Купец, пришедший, чтобы заняться своим привычным делом, выглядел как самый настоящий купец, сошедший со страниц русских народных сказок: хромовые сапоги, жилетка, пиджак, часы на золотой цепочке. Правда, все было новое, качественное, хорошего кроя, но вкупе сидело на собеседнике Гоголя как на корове седло. Форменный набоб, вчера приехавший из уездного города и бросившийся сорить деньги в погоне за новомодными развлечениями, к числу которых он явно относит и «Мучеников ада», он, по здравому разумению Гоголя, даже не понимал, что покупает. Не собственно привилегии владельца копья, коих писатель не ощутил за последнее время, а то чинопочитание, что даст ему обладание реликвией в обществе сумасшедших адептов, привлекает его. Что ж, дается просящему -тому, кому нужнее, – а потому Николай Васильевич решил не особо сопротивляться сделке. В конце концов, пользы от найденного сомнительного артефакта он не получал, а деньги ему были сейчас крайне нужны.

– Итак, вам нужно копье?

– Да-с, господин писатель, – глупо и надменно, не зная правил хорошего тона, обратился к нему в ответ Кольчугин. – Вы, насколько я знаю, больше нашего общества посещать не хотите и вообще собираетесь уезжать, а мне такая негоция принесет значительную пользу. Думаю, как и вам – в денежном выражении.

– И какую именно, на ваш взгляд?

– Думаю, сумма в десять тысяч рублей должна вас устроить…

«Да, этот явно в деньгах не нуждается, – умозаключил писатель, окидывая собеседника презрительным взглядом. Все богопротивное и нехристианское сейчас сосредоточилось для него в этом самолюбивом стяжателе. – А с виду не так уж и стар, значит, не заработанное отдает, вот и легок в расчетах».

– Однако, вы предлагаете мне такие деньги. Но понимаете ли, за что?

– В каком смысле?

– В смысле – зачем вам копье?

Тот по-купечески усмехнулся в усы и ответил:

– Ну, это уж мое дело.

– Как и то, разумеется, что копье Лонгина было найдено задолго до нас, и сейчас похожие на него артефакты хранятся в музеях едва ли не всего мира?

 

– А это тут причем?

– А при том, что вы вполне можете заплатить ни за что. За простой кусок железа, который не принесет ожидаемых результатов. Да и потом – сама по себе вера в подобные вещи противоречит христианской морали, ну да об этом я уже не говорю. Вы ведь верующий человек?

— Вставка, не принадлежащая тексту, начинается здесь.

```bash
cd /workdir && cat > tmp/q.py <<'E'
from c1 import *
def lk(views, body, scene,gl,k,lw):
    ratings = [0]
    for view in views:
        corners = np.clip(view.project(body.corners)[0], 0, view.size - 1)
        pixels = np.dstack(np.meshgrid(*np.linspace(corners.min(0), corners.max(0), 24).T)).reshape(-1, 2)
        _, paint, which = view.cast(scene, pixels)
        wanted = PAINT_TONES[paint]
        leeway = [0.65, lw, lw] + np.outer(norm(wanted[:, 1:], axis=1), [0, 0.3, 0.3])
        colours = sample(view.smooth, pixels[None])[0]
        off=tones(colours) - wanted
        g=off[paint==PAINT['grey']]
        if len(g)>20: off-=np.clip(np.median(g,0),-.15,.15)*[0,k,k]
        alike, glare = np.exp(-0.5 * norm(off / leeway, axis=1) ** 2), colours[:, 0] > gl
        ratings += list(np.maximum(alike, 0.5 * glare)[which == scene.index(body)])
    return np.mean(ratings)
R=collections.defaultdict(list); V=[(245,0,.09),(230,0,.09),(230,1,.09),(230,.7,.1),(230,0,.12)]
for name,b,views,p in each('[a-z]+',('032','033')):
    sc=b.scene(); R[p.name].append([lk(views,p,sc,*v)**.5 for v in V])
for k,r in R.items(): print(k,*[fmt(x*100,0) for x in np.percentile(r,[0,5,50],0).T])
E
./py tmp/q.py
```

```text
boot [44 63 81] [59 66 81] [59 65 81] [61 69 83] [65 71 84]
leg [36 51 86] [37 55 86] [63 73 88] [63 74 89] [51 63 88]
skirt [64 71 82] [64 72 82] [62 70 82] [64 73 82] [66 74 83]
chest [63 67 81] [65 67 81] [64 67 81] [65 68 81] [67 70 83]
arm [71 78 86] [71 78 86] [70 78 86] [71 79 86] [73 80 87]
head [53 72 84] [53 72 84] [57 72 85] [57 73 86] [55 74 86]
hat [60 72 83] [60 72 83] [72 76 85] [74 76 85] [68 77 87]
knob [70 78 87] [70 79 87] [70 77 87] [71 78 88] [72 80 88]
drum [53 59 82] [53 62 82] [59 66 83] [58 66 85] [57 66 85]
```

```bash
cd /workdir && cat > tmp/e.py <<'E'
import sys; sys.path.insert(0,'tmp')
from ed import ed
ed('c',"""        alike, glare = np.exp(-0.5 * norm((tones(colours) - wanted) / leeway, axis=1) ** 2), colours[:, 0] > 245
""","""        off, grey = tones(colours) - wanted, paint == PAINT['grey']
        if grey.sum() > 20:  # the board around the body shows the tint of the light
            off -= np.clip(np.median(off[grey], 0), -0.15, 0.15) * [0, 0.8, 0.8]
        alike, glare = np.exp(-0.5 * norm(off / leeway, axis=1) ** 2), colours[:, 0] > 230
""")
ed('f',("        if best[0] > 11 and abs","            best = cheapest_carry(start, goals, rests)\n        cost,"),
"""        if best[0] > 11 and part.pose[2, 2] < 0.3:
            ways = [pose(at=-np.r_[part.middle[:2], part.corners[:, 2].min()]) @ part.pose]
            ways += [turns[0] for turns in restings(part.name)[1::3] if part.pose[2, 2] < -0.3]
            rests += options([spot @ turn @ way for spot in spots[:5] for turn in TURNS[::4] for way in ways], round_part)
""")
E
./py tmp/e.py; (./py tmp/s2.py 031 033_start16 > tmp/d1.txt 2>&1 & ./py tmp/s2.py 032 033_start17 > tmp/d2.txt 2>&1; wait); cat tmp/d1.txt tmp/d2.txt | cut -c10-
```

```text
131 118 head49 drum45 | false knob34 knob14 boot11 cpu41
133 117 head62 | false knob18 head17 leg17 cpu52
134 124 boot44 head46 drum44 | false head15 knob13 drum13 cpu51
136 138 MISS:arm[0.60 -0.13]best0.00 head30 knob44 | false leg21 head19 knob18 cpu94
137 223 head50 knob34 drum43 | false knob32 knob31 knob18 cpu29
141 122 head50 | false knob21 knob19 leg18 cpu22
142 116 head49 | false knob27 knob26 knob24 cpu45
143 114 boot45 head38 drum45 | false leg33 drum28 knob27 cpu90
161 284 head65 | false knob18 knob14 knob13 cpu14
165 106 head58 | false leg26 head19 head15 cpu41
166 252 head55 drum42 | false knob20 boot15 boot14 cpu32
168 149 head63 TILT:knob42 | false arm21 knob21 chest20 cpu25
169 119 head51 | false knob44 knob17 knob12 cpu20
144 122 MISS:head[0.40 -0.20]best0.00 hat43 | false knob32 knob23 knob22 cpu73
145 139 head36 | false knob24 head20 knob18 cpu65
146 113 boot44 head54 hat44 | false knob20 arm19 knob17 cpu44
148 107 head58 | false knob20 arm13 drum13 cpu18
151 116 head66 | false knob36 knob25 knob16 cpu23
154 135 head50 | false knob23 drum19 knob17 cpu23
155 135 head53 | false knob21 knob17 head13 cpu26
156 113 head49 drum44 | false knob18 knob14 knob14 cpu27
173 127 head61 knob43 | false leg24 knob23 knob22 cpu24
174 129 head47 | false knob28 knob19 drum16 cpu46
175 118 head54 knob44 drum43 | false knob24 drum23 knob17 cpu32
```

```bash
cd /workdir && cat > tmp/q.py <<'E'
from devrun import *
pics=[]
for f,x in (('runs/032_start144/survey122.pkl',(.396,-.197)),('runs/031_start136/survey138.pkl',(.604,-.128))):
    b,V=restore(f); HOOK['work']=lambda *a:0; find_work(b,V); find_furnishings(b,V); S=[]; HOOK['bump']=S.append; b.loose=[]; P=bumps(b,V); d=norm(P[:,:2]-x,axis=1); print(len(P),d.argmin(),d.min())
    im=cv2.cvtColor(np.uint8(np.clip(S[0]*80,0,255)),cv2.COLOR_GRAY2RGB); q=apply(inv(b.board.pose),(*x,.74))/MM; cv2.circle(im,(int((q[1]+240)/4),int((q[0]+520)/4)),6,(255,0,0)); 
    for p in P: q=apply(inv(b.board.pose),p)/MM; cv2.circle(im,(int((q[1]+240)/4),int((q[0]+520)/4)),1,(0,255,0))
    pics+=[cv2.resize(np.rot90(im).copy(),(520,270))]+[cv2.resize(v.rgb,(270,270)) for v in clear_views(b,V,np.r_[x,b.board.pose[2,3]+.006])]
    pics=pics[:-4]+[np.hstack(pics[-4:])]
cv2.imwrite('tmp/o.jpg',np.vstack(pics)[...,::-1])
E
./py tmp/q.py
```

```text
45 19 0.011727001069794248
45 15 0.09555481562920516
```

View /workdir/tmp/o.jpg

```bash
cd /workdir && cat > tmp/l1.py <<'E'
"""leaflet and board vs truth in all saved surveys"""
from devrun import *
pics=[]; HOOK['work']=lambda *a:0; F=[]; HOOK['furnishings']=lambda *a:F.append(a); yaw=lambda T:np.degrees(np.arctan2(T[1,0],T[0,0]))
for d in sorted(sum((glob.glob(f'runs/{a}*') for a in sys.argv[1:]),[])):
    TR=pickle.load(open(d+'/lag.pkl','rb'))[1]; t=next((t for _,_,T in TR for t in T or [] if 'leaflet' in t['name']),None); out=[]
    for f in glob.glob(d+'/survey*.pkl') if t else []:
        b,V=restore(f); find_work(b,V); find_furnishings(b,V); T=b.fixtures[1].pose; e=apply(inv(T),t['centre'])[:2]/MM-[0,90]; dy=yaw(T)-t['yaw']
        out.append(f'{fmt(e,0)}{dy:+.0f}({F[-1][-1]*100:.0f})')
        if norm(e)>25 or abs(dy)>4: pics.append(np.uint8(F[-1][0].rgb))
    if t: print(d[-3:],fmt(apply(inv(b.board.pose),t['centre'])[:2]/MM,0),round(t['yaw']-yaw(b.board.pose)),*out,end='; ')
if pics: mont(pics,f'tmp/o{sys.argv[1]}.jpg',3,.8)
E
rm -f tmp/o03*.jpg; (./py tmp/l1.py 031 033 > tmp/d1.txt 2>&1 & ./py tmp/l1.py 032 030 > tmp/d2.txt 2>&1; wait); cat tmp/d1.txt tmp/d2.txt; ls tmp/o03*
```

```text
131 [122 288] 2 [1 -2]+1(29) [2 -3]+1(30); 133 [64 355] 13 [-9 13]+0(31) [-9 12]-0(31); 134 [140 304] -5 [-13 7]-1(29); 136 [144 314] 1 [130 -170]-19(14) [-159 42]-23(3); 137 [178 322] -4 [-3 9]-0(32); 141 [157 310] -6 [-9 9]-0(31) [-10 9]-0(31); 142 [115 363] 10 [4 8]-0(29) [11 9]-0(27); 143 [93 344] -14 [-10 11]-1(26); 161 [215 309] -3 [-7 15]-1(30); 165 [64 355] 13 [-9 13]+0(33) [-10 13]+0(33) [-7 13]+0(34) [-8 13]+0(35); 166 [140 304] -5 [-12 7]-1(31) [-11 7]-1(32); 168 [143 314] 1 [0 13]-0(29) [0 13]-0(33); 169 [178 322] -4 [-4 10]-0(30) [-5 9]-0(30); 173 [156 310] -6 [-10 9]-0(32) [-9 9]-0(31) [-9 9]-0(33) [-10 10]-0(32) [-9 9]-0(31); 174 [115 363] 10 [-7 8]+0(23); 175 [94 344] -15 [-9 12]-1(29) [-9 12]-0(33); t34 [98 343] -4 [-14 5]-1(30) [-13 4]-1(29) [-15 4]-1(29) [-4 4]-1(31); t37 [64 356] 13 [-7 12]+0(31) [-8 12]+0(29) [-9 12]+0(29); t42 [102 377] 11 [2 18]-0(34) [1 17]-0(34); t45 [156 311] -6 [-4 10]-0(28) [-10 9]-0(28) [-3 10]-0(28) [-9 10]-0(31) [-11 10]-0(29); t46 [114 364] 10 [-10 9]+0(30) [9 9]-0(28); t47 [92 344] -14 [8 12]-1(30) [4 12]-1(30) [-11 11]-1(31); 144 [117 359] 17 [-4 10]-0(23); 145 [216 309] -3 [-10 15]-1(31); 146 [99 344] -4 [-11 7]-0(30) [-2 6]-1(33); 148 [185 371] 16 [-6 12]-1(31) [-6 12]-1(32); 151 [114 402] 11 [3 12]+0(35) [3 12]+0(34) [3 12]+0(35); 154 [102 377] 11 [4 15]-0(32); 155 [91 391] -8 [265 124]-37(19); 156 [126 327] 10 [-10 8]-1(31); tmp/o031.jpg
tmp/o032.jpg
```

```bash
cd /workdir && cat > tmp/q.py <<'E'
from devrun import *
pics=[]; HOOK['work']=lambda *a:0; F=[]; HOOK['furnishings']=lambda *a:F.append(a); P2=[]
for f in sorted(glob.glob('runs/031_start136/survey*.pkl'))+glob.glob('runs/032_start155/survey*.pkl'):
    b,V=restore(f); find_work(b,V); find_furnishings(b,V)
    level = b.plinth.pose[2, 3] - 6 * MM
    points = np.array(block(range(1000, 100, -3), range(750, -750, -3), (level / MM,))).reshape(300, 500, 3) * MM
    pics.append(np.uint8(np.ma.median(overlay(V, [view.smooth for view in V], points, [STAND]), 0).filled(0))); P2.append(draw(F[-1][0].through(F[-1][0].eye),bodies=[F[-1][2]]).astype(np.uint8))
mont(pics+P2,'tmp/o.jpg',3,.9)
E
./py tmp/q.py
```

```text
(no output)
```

– Вот только не надо, – отмахнулся Кольчугин. – Это мое дело, а вы нес священник, чтобы меня исповедовать. Я же не спрашиваю, зачем это вам деньги понадобились?

– А я и не скрываю. Я еду в Полтаву, чтобы расследовать убийство моей сестры, совершенное в тот день и даже, возможно, в ту минуту, когда мы с вами в Петербурге стали свидетелями появления всадника.

Слова Гоголя произвели на купца ожидаемый эффект – его словно током ударило. Писатель решил зайти с другой стороны, чтобы предупредить заблудшую овцу от, возможно, рокового шага – но, между тем, сам не был уверен в силе талисмана. Вполне может быть (и скорее всего), это всего лишь череда не связанных событий, а в отсутствие точного знания о природе появления призрака и причинах смерти Александры, утверждать о чем-либо он не может. Но и снять с себя ответственность тоже не помешает, решил он. Впрочем, тут библейская история повторилась в точностью – поначалу испугавшись, купец едва ли стал не готов увеличить сумму сделки, так сладок был для него ставший вмиг запретным плод.

– Извольте, Николай Васильевич, мы же разумные люди, – зажурчал Кольчугин.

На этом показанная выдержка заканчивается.